Erweiterte und multiviszerale Eingriffe beim fortgeschrittenen Schilddrüsenkarzinom
von Rudolf Roka
Die Herausforderung bei der Chirurgie organüberschreitender Schilddrüsenkarzinome (OSC) liegt im adäquaten Resektionsausmaß um sowohl der Radikalität als auch dem Funktionserhalt gerecht zu werden. OSC weisen einen eklatant höheren Prozentsatz an histologisch aggressiven Formen auf. Die Häufigkeit liegt zwischen 4% und 7% scheint jedoch in letzter Zeit durch die hohe Rate präventiver Eingriffe zurückzugehen.
Therapeutisch anspruchsvoll ist die Infiltration in Trachea, Larynx, Hypopharynx, Ösophagus und die großen Gefäße.

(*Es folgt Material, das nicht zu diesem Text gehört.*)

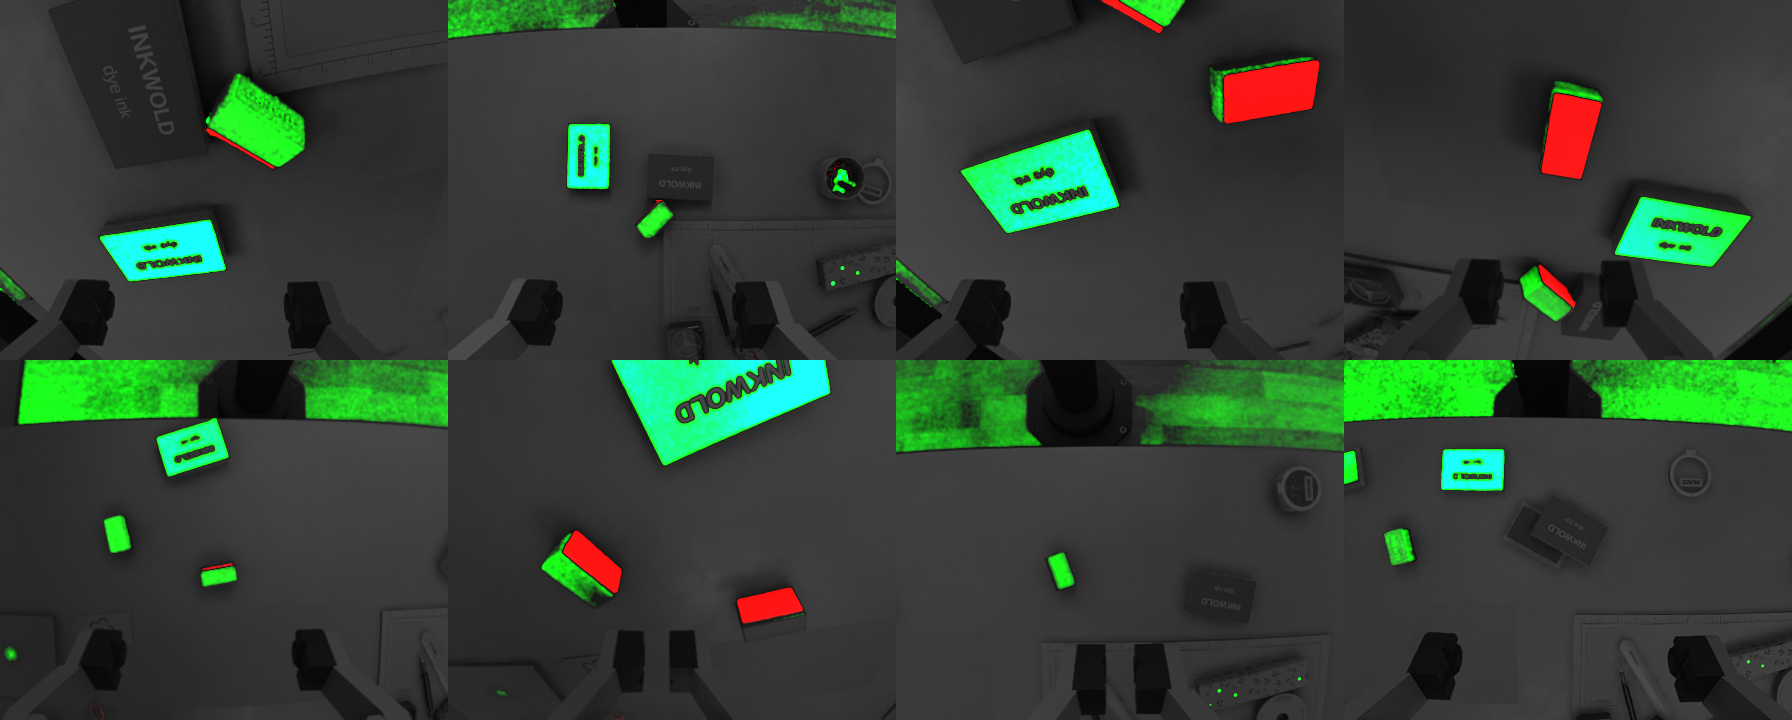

Die häufigste Form des OSC in den Larynx ist das An- oder Umwachsen des Nervus laryngeus recurrens, zumeist nahe seiner Einmündung in die Larynxmuskulatur.
- Bei intaktem Nerven sollte ein “Shaving” durchgeführt werden, wenn eine makroskopisch vollständige Tumorentfernung möglich ist. Eine anschließende Radio-Jod-Therapie bei differenziertem OSC ist obligat.
- Ist der Nerv bereits funktionslos ist eine Neurolyse nicht erfolgreich und der Nerv sollte reseziert werden. Die Infiltration der Trachealwand, vor allem jedoch die intramurale Tumorausbereitung ist nicht abschätzbar. Das bedeutet, dass ein „Shaving“ nur bei ganz oberflächlicher Adhärenz des Tumors zur Anwendung kommen sollte. Onkologisch am verlässlichsten ist somit die Vollwandresektion, vor allem als Querresektion. Aufgrund des Operationsrisikos ist ein derartiger Eingriff in Zusammenschau mit folgenden Faktoren abzuwägen: Allgemeinzustand, Alter und Lebenserwartung des Patienten, Histologie, Grading und Tumorstadium. Bei differenziertem OSC beträgt die Latenzzeit zwischen (inkomplettem) Shaving und therapiepflichtigem Lokalrezidiv im Mittel 67 Monate.
Nahtverschlüsse an Hypopharynx und Ösophagus sind aufgrund mangelnder Mobilisierungsmöglichkeiten Dehiszenz-gefährdet. Größere transmurale Defekte erfordern die Rekonstruktion mit frei transplantiertem Jejunum. Während die großen Venen relativ häufig von Tumor infiltriert sein können und entweder reseziert (Vena jugularis interna) oder rekonstruiert (Vena subclavia, Vena cava) werden, sind Arterien nur ausnahmsweise betroffen bzw. die Resektion/Rekonstruktion selten indiziert. Als Zugang zum Mediastinum eignet sich bei Prozessen im Mittelfeld die partielle oder totale Sternotomie, bei Prozessen im lateralen Mediastinum die partielle Sternotomie mit Verlängerung in den Interkostalraum der betroffenen Seite.